'General Suleiman' Song Lands Musician in Jail
Lebanese vocalist and musician Zeid Hamdan was briefly detained on Wednesday for slander over a song posted on YouTube in which he urges President Michel Suleiman to "go home."
"General prosecutor Saeed Mirza ordered Zeid Hamdan detained for a song posted more than 18 months ago," Zeid’s lawyer Nizar Saghiyyeh told Agence France Presse.
"This is shocking," he added. "This case concerning the reputation of the president suddenly erupts while in the entire region you have heads of state being brought down and the people calling on them to leave.
"It is surreal in Lebanon to have this taking place."
Zeid was released late Wednesday, Saghiyyeh said.
He said the prosecutor must now decide whether to file formal charges against his 35-year-old client.
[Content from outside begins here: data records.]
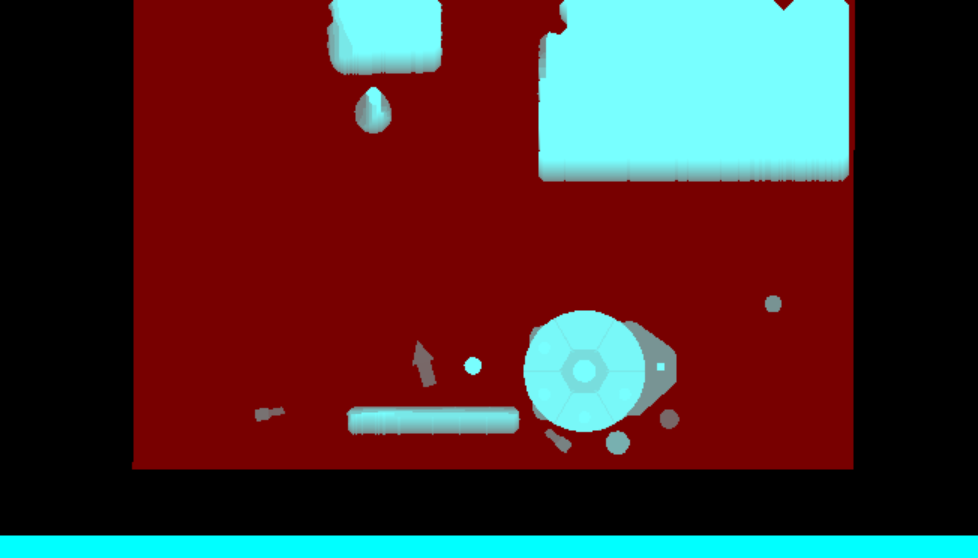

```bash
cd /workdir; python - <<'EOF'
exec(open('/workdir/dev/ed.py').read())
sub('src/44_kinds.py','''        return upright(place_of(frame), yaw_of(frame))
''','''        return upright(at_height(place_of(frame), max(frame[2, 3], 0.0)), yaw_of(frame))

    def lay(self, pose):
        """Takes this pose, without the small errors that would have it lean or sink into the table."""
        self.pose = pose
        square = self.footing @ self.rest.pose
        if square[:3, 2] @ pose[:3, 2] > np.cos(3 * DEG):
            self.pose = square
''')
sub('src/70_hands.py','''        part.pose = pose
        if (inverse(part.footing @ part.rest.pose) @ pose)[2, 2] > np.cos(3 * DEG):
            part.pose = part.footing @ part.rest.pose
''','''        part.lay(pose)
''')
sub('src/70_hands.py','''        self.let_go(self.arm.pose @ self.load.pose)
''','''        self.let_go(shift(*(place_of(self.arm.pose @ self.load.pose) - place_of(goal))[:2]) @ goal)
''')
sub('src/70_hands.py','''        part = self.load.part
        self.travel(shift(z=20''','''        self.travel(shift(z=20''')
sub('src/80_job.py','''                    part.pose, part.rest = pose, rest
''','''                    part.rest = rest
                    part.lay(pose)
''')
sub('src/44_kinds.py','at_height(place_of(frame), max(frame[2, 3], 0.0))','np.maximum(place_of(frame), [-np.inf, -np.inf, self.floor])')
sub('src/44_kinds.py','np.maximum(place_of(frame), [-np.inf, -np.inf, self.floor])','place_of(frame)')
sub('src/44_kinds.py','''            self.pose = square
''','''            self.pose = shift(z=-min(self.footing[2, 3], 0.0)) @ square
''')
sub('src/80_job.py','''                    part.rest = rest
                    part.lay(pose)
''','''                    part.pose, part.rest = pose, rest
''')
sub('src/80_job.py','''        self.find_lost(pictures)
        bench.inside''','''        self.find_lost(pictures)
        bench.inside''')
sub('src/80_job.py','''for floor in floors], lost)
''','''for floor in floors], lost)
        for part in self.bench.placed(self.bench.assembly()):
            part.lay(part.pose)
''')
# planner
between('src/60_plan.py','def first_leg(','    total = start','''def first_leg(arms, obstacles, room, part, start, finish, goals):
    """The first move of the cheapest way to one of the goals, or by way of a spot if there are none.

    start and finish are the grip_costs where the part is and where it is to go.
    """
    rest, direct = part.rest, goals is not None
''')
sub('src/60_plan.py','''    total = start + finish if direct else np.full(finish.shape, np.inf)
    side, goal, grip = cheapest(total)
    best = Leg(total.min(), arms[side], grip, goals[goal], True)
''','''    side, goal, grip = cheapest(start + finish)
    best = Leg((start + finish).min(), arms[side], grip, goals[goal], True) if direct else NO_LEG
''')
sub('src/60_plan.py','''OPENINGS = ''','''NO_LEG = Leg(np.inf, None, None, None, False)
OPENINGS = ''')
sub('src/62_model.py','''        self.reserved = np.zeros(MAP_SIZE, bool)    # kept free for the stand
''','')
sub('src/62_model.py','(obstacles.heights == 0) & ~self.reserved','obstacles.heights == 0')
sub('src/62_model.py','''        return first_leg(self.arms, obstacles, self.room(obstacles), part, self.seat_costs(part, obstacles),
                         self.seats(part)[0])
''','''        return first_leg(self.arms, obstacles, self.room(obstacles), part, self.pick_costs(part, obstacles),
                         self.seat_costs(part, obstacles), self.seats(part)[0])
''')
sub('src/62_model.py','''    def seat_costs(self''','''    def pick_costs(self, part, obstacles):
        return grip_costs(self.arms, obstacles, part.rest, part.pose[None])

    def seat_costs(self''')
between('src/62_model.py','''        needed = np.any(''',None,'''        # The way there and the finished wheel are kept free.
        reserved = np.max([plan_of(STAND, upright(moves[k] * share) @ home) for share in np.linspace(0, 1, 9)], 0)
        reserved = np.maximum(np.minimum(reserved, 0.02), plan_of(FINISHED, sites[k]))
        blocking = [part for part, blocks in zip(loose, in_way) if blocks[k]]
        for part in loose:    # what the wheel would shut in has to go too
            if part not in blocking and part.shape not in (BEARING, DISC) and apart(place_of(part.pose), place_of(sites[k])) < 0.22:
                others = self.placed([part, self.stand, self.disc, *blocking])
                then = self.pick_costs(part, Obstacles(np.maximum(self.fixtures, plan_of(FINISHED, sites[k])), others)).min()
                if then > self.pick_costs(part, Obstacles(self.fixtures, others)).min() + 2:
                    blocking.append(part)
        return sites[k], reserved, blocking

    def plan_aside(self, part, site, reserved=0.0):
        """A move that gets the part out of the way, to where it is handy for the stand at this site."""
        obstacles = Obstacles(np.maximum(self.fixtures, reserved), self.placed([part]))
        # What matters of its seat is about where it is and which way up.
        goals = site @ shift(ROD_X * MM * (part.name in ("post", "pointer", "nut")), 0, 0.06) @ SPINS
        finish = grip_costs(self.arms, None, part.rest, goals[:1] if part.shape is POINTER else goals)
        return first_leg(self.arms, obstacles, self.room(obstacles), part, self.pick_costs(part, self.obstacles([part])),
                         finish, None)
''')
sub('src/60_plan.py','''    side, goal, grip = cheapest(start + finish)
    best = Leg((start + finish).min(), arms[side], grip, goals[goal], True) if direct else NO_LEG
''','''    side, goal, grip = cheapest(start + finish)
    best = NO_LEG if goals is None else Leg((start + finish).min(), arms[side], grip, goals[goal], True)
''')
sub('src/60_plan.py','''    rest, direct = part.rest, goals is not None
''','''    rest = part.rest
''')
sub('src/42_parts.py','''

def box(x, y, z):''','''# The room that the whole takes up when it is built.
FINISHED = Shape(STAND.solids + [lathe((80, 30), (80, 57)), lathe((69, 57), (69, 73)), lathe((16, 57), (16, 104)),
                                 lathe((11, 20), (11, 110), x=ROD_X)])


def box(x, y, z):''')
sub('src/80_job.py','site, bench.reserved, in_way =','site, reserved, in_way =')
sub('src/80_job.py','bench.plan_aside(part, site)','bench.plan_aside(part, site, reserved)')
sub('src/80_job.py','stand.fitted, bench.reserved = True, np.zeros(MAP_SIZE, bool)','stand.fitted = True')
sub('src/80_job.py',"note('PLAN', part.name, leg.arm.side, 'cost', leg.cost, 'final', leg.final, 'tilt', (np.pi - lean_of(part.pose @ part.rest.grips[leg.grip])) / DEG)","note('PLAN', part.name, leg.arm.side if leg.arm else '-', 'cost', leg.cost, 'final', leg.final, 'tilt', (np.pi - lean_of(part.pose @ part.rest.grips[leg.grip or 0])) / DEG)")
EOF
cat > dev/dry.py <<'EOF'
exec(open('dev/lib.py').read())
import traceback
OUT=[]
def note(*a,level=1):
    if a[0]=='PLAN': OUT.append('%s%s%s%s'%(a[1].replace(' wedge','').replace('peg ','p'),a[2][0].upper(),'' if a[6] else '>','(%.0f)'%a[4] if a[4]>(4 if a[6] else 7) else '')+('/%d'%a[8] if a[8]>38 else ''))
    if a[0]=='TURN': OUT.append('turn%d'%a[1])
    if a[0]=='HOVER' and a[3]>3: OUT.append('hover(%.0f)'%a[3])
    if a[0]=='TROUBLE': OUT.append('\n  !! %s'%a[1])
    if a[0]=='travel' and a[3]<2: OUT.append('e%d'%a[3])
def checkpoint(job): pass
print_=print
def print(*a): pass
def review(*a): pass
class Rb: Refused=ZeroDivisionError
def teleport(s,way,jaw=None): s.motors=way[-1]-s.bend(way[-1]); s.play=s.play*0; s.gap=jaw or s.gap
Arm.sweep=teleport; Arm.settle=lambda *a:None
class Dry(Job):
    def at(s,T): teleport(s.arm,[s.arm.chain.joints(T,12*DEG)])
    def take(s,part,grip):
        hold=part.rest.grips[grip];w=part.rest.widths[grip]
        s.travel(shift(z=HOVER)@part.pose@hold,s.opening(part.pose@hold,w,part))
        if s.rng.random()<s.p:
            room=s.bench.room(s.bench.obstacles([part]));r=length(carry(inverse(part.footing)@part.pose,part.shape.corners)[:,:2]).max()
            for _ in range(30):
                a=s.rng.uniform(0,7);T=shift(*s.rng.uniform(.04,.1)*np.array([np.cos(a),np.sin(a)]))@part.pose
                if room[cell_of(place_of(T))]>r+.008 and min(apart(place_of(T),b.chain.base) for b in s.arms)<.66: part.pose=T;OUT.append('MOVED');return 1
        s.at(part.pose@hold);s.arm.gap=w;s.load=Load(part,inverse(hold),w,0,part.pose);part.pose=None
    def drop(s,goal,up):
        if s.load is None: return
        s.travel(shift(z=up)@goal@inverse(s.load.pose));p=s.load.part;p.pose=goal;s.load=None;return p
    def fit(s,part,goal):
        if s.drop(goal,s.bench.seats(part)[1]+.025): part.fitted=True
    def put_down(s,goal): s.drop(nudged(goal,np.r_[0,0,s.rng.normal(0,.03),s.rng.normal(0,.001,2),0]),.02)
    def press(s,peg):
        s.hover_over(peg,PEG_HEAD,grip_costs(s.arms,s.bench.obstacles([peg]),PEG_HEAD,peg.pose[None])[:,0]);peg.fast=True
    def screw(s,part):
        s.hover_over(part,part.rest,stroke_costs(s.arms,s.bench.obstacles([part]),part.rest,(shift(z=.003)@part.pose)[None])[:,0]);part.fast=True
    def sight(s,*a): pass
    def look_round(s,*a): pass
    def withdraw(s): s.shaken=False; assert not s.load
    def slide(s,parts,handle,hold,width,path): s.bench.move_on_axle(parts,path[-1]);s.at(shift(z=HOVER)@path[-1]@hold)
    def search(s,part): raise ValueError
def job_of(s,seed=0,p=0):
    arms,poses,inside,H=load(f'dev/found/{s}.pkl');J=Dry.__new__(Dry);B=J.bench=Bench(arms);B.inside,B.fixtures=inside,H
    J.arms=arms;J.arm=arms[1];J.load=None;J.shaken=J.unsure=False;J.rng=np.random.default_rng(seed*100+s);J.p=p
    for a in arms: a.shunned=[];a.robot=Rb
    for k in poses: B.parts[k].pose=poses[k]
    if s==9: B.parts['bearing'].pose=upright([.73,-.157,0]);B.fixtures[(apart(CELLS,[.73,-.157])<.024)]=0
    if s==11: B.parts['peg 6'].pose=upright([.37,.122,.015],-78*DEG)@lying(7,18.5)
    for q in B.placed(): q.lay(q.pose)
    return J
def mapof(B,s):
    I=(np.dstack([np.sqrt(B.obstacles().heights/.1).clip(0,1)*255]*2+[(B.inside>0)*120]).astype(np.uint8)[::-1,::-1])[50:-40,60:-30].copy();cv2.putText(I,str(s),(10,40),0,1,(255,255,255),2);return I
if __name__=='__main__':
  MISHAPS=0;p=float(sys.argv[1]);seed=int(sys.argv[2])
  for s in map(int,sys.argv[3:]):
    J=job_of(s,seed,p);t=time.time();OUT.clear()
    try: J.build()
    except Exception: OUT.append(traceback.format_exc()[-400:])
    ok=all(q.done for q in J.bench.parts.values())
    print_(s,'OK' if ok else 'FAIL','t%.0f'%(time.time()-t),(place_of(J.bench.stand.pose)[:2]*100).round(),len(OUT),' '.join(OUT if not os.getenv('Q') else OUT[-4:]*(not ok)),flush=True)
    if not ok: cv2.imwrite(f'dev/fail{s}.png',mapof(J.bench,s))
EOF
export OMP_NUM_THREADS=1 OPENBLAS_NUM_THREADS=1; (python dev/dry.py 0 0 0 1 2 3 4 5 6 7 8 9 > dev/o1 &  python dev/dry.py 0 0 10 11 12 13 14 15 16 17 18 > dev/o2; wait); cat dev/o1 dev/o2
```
Slandering the president in Lebanon carries a maximum prison sentence of two years.
The rebel artist was interrogated by the authorities for the first time on July 20 and another time on July 21, Saghiyyeh said earlier in a statement.
The lawyer called on the Lebanese public opinion to “take a stance in defense of public freedoms in Lebanon.”
Earlier in the day, Zeid wrote on his Facebook wall that he was arrested Wednesday morning on charges of "defamation".
"Dear friends, I am now in the prison of the police station of the palace of justice in Beirut because of my song 'General Soleiman'. They are prosecuting me for defammation of President Soleiman. I dont know, until when I am staying in prison. Please mobilize!" Zeid wrote on his wall.
In the song, entitled "General Suleiman", Zeid's band criticizes the warlords and corrupt politicians in the country: "All the militia man GO HOME Corrupted politician GO HOME, To Weapon dealer say GO HOME, To trouble maker say GO HOME, Foreign intelligence GO HOME, Neighbor influence GO HOME,... General Suleiman, U're a miracle man, Gene gene general , GO HOME !"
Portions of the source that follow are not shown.